Star Trek, to me, felt …. well ….pissed on.

Was that the point? Was it some sort of bizarre ownership thing, to make a club so repulsive that only diehard fans and ones who believed in the same hardcore principals could join? And then speak for and own the criticism of a creative property? To be so obnoxious that they clear the room of any reasonable competition?

Or were they just a bunch of dicks?

The documentary film “Trekkies” had been made in 1997. It introduced the whole world to the fan cult, and I think it was initially made as a fun comedy film about adults dressing up year-round in Halloween costumes. As the filming went on and more Trekkies were contacted and gave interviews, it fast turned into a black comedy. Some of these Trekkies were geniuses, some were professional people who used Star Trek to promote and enjoy their businesses. But some were very odd indeed; stalkers, slightly disturbed, and passionately involved in the underlying philosophy of Star Trek’s pacifist basis.

Which is ridiculous, of course.

Because the whole point of Roddenberry’s pilot film “The Cage” was to dramatize the idea that it is far better to have a hard but realistic view of your life than to enjoy a self-serving illusion. It’s simply better to enjoy being yourself than to pretend you’re something else.

So it was with dragging feet and a sinking heart that I actually made it to the 1:00 afternoon showing. At this point I had major doubts about the film and my ability to enjoy it at all. San Diego has two IMAX theaters that run commercial films. This was the best, the centerpiece of the whole multiplex, a new theater with even newer speakers that had been refurbished just days before, and it cost 16 clams 50 to get in.

So here was the first thing I saw:

Yes, an entire TABLE OF TREKKIES! They were sitting around selling Star Trek toys! At least that’s what it looked like; when I got closer I realized that they were just showing off their toys, which weren’t all that great to begin with. They look creepily-played-with, actually. I don’t think they realized how bizarre it was to be showing off your slightly beat up, yellowed-box set of Shatner and Nimoy dolls in front of a giant sign with different people playing the same characters.

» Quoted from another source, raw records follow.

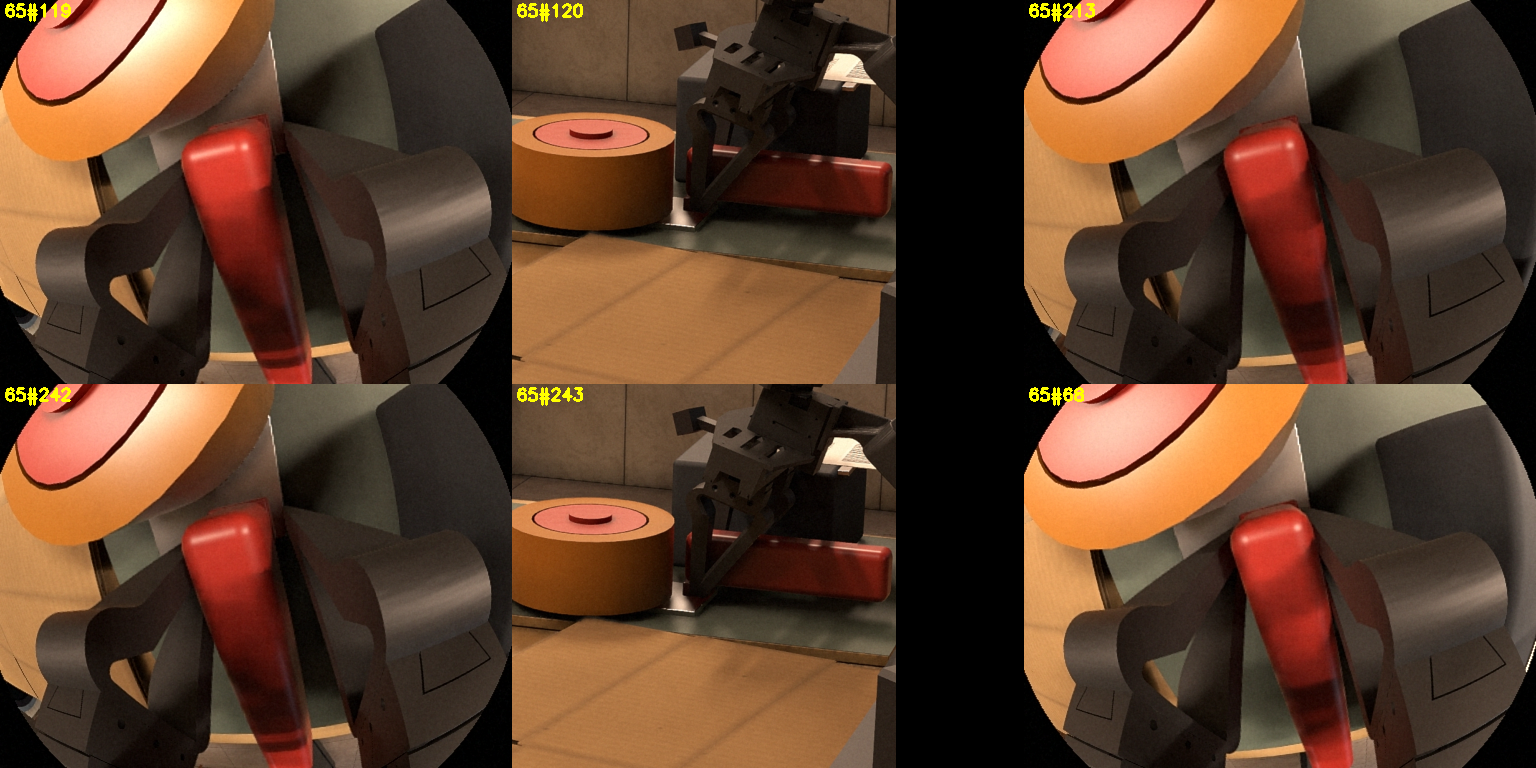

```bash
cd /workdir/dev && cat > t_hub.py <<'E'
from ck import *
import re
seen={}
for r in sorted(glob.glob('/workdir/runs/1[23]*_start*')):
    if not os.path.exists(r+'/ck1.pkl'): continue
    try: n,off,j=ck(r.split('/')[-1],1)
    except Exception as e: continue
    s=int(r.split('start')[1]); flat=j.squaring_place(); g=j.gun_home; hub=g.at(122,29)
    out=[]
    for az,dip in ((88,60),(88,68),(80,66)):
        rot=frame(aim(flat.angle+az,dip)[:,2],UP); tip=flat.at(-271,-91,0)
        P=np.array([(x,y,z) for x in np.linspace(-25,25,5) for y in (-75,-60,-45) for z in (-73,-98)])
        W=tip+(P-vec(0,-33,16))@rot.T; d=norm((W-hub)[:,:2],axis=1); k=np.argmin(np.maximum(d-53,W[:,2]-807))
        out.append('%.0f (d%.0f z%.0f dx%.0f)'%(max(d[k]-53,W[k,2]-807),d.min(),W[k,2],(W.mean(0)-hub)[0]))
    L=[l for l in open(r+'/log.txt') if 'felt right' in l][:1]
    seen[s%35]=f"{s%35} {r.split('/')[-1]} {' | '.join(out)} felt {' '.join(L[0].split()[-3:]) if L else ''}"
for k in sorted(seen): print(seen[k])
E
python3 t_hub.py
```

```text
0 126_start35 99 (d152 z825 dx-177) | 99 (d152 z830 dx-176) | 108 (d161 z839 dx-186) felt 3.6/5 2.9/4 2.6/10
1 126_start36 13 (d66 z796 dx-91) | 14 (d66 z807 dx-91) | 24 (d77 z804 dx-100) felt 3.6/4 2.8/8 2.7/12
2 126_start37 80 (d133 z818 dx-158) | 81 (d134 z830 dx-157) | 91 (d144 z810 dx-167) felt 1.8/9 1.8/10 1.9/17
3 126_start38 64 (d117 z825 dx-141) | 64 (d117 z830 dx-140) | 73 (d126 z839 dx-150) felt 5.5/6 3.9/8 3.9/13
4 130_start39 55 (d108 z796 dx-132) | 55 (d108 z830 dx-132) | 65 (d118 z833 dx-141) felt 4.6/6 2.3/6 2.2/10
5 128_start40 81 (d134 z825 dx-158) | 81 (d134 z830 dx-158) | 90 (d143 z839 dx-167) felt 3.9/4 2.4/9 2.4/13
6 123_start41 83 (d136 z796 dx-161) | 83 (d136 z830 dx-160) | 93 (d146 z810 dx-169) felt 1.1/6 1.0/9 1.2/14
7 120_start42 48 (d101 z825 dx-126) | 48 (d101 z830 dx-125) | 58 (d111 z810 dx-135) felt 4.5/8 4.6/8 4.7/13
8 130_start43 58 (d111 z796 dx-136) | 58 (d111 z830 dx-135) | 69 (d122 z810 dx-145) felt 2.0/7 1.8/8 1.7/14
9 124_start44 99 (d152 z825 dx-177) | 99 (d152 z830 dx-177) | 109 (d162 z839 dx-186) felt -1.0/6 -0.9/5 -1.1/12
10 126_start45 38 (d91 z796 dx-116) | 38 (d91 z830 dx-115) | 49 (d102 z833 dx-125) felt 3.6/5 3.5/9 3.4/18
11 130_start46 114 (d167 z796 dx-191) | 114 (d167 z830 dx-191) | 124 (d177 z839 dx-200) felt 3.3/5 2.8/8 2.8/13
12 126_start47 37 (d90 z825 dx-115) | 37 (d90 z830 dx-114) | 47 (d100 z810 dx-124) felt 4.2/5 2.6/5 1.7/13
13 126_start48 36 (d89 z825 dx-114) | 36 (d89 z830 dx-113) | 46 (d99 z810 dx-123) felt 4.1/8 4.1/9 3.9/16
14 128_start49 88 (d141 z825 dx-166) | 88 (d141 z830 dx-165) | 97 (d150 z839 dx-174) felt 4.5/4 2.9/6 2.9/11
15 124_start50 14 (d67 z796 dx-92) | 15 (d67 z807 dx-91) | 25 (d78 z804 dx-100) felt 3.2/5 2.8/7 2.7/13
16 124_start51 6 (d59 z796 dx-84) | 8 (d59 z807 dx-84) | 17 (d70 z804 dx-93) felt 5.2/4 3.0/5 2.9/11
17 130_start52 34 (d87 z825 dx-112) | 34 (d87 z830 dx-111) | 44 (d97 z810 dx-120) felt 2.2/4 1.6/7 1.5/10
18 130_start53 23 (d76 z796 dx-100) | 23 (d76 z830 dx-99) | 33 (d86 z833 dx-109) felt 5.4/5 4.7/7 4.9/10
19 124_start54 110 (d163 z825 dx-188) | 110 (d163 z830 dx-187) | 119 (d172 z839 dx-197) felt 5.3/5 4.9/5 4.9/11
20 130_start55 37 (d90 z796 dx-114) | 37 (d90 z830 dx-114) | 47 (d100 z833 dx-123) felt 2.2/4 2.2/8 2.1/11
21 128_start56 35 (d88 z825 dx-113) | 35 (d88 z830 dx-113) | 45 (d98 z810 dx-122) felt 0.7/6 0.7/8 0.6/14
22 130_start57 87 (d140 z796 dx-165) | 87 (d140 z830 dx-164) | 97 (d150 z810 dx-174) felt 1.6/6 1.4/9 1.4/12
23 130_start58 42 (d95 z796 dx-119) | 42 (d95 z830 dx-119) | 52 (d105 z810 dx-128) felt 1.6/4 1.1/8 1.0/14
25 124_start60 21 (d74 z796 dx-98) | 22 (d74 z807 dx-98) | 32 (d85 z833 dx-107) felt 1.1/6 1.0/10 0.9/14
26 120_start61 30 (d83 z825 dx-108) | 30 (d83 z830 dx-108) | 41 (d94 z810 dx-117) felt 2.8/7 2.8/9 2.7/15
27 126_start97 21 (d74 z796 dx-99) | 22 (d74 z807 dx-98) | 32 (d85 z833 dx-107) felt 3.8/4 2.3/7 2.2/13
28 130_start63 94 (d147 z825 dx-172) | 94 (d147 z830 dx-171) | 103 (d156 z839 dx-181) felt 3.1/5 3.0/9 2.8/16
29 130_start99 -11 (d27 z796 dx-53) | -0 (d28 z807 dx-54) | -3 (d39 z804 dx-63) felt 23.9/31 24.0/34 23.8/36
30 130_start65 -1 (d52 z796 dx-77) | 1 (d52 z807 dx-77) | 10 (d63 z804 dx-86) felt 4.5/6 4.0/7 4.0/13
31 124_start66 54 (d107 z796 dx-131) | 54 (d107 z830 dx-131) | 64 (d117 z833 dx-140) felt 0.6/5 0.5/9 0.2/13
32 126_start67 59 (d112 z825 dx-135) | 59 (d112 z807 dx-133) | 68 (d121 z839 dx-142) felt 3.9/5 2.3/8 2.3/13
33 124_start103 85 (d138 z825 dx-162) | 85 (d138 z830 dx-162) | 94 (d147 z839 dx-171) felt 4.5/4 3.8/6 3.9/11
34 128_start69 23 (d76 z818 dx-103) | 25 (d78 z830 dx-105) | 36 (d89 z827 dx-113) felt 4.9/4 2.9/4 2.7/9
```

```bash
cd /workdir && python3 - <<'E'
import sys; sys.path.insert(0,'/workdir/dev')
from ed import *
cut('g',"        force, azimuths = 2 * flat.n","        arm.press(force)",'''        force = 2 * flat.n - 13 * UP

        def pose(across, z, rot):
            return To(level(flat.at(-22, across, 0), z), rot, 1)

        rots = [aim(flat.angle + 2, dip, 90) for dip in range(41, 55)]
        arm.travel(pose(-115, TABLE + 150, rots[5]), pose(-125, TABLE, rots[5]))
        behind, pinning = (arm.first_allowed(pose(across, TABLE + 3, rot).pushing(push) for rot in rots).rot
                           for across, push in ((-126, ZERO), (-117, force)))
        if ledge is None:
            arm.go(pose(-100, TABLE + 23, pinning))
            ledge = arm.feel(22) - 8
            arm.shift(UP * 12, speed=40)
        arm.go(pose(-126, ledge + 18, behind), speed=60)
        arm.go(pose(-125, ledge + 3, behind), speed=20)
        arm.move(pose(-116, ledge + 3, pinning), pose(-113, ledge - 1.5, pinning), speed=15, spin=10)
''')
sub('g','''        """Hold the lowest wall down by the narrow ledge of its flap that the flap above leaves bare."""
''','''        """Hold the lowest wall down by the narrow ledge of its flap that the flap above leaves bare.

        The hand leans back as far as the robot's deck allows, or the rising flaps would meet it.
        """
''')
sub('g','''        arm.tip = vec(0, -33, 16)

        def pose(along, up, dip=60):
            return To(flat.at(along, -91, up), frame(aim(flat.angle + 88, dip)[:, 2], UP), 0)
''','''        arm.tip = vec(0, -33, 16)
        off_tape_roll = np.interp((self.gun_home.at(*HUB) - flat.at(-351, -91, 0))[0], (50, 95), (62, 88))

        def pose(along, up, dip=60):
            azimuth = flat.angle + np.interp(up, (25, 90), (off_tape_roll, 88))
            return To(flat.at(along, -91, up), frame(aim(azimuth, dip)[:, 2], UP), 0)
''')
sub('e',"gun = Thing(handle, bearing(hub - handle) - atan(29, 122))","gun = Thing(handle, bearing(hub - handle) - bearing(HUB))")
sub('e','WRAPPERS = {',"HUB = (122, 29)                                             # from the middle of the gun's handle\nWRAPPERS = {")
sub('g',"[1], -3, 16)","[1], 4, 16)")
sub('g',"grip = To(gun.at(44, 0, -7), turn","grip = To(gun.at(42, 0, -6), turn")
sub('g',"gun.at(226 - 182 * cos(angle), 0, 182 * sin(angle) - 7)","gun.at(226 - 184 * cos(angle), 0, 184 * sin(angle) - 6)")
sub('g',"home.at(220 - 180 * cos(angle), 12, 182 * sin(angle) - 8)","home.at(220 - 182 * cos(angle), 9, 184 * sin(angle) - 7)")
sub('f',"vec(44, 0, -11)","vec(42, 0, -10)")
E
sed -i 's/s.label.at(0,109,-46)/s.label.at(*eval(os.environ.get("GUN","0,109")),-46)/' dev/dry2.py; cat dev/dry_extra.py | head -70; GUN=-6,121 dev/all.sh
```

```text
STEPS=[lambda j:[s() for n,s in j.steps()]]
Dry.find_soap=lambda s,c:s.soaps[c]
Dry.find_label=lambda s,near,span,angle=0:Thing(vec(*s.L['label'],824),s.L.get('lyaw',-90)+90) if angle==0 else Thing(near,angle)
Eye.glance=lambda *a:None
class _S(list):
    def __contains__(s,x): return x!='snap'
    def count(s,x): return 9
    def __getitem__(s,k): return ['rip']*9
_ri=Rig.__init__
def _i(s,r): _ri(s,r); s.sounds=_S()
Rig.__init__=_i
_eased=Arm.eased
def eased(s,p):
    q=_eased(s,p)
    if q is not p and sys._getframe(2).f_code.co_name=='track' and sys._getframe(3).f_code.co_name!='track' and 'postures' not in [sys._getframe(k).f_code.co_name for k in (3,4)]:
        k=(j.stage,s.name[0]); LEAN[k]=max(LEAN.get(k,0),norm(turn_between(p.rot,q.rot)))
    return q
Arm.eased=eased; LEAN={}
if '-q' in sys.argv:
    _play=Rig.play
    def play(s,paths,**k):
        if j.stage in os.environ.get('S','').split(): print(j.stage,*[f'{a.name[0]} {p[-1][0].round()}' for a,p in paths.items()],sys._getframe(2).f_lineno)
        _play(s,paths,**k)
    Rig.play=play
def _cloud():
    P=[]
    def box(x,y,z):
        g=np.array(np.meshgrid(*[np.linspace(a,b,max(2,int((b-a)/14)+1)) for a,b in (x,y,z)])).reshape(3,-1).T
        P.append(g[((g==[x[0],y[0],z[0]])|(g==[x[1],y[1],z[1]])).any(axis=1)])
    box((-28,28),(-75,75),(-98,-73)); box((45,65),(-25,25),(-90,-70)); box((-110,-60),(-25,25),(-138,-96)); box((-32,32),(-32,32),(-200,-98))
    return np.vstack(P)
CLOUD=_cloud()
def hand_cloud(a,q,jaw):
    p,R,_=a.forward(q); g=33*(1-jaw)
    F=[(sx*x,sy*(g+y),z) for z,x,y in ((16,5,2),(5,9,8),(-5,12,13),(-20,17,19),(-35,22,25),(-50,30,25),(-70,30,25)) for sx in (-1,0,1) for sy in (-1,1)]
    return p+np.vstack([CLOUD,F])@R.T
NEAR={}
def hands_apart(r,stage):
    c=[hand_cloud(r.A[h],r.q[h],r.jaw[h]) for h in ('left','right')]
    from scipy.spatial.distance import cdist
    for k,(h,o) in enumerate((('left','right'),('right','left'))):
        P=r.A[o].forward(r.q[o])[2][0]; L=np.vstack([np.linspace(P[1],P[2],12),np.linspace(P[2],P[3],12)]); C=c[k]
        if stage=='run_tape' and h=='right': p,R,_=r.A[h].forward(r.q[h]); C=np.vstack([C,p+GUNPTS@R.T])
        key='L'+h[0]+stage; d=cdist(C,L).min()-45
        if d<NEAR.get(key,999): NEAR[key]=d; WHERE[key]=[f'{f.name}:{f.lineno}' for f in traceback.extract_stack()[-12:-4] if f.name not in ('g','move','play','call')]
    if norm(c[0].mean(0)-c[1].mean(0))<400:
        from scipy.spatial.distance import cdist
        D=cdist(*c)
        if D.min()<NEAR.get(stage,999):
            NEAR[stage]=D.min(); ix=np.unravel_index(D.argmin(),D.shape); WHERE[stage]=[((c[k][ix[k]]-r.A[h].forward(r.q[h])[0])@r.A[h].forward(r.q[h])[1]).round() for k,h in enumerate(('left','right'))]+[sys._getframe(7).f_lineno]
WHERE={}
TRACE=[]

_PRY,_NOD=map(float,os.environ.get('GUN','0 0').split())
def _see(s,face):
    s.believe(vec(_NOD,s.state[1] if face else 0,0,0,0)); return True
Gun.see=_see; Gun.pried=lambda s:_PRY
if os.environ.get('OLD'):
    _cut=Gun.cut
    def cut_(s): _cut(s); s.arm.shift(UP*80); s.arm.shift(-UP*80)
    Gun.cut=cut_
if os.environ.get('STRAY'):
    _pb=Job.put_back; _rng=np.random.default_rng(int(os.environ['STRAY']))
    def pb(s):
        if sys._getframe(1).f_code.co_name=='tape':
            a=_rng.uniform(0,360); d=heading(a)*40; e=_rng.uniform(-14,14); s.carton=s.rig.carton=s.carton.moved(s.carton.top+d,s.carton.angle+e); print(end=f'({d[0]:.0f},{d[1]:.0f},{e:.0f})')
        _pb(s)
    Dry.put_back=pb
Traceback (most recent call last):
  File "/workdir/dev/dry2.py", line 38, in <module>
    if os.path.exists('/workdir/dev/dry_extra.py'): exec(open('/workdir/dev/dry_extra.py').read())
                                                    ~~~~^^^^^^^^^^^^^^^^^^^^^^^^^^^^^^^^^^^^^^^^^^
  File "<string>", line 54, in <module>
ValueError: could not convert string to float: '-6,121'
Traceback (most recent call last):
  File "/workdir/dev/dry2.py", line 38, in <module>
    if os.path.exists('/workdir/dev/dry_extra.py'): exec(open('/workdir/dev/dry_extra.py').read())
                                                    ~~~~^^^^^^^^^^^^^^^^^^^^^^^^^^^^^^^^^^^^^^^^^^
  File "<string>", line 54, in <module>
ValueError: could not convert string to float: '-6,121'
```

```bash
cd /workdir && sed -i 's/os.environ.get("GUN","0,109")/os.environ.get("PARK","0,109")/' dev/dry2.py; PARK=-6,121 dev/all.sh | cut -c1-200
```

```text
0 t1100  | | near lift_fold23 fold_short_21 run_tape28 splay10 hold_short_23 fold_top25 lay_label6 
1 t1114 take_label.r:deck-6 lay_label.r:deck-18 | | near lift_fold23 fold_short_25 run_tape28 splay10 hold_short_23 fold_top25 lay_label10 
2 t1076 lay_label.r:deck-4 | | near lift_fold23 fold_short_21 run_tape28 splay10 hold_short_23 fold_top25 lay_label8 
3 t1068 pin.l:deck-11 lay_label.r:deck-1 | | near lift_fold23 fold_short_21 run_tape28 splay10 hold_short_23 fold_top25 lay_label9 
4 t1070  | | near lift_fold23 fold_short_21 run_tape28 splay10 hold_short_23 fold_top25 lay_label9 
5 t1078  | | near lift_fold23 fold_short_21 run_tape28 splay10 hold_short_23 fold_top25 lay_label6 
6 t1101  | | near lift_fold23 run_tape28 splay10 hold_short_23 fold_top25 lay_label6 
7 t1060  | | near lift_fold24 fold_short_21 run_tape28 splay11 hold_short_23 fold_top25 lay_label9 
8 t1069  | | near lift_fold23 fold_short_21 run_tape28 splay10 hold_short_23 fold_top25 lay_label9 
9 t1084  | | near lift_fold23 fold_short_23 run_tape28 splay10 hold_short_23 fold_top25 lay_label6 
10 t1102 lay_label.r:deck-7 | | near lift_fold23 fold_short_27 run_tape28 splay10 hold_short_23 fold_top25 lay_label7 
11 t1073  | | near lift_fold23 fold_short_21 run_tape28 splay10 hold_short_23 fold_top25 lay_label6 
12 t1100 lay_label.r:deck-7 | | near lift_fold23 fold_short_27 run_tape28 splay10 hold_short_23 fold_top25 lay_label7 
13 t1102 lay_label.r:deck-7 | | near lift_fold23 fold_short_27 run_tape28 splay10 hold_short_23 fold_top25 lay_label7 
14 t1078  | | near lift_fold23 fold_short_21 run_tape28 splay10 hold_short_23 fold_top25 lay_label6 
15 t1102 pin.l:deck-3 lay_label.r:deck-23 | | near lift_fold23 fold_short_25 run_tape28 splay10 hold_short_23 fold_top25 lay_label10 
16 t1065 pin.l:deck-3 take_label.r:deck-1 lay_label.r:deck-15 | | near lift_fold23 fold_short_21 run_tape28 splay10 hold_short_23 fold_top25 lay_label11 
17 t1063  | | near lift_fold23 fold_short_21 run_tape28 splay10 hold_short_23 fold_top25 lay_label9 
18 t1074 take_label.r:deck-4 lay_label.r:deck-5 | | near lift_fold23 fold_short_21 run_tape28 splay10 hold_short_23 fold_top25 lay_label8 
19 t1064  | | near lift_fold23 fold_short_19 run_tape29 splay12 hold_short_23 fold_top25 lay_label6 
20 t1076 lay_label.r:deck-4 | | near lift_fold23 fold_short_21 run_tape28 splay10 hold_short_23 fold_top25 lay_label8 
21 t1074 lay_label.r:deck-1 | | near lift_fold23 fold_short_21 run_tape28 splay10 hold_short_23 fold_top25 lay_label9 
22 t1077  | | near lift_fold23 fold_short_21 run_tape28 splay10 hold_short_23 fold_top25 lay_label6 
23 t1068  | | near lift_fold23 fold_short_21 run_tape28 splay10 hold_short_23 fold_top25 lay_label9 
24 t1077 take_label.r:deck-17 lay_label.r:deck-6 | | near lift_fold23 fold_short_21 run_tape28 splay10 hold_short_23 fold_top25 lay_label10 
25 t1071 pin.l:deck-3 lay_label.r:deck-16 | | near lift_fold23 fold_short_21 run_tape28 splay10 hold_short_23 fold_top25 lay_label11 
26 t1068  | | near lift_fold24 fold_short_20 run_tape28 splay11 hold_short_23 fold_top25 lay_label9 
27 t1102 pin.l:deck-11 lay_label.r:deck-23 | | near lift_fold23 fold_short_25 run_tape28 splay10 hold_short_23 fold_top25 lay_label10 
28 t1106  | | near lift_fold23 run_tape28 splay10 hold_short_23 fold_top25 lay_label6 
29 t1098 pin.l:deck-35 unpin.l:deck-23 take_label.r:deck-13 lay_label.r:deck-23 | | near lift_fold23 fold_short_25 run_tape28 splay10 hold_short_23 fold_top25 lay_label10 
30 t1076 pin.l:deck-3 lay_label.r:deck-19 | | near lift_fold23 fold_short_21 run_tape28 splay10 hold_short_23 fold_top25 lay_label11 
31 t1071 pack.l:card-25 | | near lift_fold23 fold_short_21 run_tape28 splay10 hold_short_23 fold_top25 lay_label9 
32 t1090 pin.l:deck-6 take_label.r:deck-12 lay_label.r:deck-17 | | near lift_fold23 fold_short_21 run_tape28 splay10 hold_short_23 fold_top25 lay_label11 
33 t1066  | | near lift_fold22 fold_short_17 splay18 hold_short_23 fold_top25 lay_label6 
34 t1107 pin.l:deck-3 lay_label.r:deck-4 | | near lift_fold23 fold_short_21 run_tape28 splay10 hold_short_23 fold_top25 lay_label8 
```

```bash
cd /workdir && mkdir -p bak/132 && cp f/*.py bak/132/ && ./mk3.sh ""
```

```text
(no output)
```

Look at the picture - I wish I could make this stuff up.

Which makes you wonder – what will happen to the classic Trek collectible market when Billy Shatner isn’t seen as being Kirk anymore? Like, in other words, last weekend????

But the saddest guy at the table, the absolute lamest thing I've ever seen, (I couldn't bring myself to take a picture of it) was the guy at the end who was showing off his collection of STAR WARS toys! That's right, somehow he had snuck in and had one of those Darth Vader toy boxes that hinge open to hold leetle teeny Darth Vaders inside...

...he was SO proud of it.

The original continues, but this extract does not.